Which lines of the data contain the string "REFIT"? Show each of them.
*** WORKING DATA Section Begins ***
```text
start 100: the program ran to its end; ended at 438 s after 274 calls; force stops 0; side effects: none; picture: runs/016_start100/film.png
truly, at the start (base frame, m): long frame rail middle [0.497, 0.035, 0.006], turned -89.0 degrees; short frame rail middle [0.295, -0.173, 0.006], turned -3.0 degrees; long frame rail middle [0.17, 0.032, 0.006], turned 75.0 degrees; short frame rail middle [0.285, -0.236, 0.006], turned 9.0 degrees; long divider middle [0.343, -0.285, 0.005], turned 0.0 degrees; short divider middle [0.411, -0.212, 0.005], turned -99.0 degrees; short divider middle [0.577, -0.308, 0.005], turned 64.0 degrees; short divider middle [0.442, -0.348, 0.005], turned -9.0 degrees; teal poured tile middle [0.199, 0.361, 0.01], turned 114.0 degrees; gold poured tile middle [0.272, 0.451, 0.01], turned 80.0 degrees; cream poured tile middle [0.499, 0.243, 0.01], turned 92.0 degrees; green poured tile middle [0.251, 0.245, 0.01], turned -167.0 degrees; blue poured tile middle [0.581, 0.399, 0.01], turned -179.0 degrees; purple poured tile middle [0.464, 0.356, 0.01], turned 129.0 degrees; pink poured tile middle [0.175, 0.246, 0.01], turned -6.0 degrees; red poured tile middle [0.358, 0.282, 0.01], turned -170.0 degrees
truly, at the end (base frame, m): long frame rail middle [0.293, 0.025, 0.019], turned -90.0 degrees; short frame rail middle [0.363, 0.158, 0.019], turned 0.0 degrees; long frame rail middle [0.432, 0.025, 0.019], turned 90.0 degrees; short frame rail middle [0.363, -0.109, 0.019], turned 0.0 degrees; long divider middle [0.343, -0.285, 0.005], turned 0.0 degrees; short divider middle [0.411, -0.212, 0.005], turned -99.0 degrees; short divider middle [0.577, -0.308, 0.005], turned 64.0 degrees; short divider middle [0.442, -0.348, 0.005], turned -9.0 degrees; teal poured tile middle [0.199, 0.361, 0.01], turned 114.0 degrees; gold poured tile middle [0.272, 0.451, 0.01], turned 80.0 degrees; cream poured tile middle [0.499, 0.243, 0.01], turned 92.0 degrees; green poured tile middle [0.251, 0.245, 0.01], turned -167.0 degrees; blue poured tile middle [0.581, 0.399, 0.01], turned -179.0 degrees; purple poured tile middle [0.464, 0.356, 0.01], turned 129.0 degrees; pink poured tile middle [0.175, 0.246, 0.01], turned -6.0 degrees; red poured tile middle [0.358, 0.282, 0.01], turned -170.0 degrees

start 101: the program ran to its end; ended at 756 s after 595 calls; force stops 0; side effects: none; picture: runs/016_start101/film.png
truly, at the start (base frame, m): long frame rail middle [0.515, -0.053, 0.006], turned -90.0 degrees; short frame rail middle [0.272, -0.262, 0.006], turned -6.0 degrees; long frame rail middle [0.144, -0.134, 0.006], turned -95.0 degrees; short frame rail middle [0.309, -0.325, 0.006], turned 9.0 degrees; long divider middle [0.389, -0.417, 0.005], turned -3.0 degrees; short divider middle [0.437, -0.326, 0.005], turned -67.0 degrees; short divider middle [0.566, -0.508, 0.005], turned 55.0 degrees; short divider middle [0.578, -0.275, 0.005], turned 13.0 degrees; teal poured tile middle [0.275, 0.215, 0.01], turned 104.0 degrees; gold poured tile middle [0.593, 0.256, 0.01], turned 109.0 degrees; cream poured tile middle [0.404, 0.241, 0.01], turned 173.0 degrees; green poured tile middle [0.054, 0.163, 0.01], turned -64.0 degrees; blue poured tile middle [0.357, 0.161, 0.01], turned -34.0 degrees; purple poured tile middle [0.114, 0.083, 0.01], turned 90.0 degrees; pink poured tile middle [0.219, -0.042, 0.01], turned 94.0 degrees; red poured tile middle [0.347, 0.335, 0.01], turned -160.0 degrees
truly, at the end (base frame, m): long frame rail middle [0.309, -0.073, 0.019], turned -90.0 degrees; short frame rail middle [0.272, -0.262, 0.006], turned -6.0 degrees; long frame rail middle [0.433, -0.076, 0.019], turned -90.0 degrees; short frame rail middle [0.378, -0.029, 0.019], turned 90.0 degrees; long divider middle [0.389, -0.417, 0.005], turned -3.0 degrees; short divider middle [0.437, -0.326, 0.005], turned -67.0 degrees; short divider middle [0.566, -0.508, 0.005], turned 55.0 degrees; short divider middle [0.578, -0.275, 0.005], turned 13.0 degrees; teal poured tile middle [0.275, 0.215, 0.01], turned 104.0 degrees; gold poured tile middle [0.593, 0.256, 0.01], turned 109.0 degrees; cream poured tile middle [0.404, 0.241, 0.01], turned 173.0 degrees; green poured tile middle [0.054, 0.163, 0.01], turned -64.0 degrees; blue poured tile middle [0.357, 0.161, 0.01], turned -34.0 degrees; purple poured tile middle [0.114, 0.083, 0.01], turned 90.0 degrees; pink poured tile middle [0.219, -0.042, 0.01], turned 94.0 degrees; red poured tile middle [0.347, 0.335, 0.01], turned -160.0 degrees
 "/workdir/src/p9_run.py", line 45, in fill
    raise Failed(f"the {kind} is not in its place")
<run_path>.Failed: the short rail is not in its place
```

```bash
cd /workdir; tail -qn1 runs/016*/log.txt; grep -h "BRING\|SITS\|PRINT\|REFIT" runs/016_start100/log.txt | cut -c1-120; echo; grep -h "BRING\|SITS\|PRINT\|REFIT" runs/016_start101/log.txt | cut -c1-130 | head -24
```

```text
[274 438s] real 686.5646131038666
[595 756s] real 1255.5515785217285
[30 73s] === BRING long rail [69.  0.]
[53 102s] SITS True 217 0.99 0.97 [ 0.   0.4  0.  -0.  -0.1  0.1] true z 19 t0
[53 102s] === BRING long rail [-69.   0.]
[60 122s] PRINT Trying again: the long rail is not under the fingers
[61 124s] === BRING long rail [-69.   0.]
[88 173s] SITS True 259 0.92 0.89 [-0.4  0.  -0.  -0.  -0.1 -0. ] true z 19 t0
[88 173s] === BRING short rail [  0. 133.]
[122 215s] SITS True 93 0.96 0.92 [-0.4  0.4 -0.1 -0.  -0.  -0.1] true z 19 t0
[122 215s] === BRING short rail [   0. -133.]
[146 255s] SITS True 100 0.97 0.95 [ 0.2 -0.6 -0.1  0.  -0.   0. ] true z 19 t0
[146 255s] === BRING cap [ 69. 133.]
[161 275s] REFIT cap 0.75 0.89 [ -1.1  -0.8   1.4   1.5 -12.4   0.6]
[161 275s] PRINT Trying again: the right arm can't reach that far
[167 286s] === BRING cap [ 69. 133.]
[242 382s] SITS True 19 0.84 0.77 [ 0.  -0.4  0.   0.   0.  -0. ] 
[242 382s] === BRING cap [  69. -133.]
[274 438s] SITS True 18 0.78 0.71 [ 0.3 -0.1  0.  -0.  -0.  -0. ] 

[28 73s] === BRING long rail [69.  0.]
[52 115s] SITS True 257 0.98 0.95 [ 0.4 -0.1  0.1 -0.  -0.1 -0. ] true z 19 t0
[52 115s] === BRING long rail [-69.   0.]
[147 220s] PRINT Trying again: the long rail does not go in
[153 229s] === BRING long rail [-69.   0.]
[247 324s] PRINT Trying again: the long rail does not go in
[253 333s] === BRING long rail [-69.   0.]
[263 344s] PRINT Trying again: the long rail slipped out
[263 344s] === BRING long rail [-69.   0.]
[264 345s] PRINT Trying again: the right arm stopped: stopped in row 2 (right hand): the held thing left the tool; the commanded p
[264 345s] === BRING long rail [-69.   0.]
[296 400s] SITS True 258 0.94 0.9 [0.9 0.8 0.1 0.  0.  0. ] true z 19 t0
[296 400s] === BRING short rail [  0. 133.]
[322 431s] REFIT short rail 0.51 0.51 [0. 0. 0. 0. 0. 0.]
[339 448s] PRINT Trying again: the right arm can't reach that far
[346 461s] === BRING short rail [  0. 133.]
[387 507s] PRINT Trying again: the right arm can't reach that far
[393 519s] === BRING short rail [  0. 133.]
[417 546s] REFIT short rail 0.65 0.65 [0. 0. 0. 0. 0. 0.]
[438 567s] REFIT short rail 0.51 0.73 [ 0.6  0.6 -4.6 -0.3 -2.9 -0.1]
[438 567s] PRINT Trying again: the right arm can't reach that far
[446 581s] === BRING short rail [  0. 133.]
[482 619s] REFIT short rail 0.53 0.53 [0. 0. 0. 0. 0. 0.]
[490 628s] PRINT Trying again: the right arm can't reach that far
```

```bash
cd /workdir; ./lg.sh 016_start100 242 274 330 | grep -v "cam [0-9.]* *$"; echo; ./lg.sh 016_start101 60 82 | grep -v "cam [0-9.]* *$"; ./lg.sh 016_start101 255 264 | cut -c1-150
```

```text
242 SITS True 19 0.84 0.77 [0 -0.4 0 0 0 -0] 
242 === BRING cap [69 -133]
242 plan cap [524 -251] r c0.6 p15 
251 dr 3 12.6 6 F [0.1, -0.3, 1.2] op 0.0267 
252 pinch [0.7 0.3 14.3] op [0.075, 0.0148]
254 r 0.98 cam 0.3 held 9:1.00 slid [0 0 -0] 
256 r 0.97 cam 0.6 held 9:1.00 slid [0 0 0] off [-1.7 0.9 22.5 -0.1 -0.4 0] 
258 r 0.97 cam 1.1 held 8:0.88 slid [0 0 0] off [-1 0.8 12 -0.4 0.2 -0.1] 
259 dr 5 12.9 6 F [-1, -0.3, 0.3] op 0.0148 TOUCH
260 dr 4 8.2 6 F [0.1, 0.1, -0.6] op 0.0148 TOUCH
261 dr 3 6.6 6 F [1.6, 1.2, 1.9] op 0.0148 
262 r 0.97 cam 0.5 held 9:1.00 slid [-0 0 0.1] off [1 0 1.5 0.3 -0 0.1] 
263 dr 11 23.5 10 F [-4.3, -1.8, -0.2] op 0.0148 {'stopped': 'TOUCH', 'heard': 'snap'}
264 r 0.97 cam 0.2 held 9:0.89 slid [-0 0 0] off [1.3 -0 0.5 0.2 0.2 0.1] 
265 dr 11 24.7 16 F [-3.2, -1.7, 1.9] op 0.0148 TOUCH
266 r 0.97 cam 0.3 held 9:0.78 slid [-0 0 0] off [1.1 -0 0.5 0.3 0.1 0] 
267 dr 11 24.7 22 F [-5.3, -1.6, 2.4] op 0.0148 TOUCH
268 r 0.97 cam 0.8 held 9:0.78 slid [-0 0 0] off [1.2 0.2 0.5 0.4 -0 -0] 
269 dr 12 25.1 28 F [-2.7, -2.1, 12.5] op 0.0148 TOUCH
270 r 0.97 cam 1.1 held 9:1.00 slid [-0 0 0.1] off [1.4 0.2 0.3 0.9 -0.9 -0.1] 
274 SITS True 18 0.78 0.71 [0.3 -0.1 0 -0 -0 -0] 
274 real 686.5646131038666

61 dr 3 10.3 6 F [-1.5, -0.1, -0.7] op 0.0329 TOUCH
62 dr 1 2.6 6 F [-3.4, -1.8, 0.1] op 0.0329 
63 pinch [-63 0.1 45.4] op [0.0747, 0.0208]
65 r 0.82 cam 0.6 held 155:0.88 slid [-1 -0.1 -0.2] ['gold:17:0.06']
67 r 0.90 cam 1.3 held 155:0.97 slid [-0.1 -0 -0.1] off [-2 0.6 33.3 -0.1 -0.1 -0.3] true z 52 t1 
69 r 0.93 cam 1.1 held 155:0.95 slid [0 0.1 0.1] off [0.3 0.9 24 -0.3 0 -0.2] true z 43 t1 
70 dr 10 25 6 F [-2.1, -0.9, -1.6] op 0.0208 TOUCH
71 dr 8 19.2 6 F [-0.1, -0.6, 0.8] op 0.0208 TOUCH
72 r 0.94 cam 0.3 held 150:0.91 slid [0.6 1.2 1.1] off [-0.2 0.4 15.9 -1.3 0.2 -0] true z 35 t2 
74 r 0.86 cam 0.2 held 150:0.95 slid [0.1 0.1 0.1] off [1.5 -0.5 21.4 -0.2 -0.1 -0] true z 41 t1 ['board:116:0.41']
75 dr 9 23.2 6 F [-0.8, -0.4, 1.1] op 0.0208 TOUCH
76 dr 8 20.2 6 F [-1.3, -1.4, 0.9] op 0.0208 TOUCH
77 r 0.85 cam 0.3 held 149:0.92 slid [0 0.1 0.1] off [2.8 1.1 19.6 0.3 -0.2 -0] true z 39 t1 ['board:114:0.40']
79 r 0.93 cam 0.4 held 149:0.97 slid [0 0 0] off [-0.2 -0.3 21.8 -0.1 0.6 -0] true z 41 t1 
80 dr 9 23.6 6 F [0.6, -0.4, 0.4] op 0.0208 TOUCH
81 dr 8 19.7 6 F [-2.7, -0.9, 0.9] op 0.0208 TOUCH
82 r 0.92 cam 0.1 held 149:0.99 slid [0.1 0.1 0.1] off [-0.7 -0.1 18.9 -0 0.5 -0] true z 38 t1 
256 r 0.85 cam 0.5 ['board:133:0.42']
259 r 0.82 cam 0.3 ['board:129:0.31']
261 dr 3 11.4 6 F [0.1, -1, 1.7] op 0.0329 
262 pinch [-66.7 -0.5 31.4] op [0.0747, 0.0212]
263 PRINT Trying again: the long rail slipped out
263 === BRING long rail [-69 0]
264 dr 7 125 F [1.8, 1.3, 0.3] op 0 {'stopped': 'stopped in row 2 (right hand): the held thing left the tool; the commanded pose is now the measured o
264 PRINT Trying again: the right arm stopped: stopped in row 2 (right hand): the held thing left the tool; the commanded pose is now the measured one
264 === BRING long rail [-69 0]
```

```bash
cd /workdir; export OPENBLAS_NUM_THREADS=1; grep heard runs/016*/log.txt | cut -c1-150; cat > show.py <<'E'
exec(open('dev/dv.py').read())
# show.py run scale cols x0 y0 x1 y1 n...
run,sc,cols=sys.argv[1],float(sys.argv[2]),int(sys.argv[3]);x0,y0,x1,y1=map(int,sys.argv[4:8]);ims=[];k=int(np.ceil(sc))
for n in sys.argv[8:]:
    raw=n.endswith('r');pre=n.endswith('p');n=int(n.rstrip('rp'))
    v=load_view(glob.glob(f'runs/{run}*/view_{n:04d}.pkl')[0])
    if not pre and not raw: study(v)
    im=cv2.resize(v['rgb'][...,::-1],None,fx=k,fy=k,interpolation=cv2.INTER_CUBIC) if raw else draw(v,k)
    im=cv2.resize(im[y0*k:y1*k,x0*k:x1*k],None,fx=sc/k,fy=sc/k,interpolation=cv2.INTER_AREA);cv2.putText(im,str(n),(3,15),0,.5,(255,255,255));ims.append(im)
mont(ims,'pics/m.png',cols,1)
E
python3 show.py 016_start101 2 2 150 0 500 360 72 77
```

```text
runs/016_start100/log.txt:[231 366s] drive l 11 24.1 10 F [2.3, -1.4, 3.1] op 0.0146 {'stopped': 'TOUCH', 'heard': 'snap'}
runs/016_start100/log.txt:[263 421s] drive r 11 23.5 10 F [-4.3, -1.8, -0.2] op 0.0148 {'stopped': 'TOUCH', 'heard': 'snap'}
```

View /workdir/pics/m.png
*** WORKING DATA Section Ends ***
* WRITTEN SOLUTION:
cd /workdir; tail -qn1 runs/016*/log.txt; grep -h "BRING\|SITS\|PRINT\|REFIT" runs/016_start100/log.txt | cut -c1-120; echo; grep -h "BRING\|SITS\|PRINT\|REFIT" runs/016_start101/log.txt | cut -c1-130 | head -24
[161 275s] REFIT cap 0.75 0.89 [ -1.1  -0.8   1.4   1.5 -12.4   0.6]
[322 431s] REFIT short rail 0.51 0.51 [0. 0. 0. 0. 0. 0.]
[417 546s] REFIT short rail 0.65 0.65 [0. 0. 0. 0. 0. 0.]
[438 567s] REFIT short rail 0.51 0.73 [ 0.6  0.6 -4.6 -0.3 -2.9 -0.1]
[482 619s] REFIT short rail 0.53 0.53 [0. 0. 0. 0. 0. 0.]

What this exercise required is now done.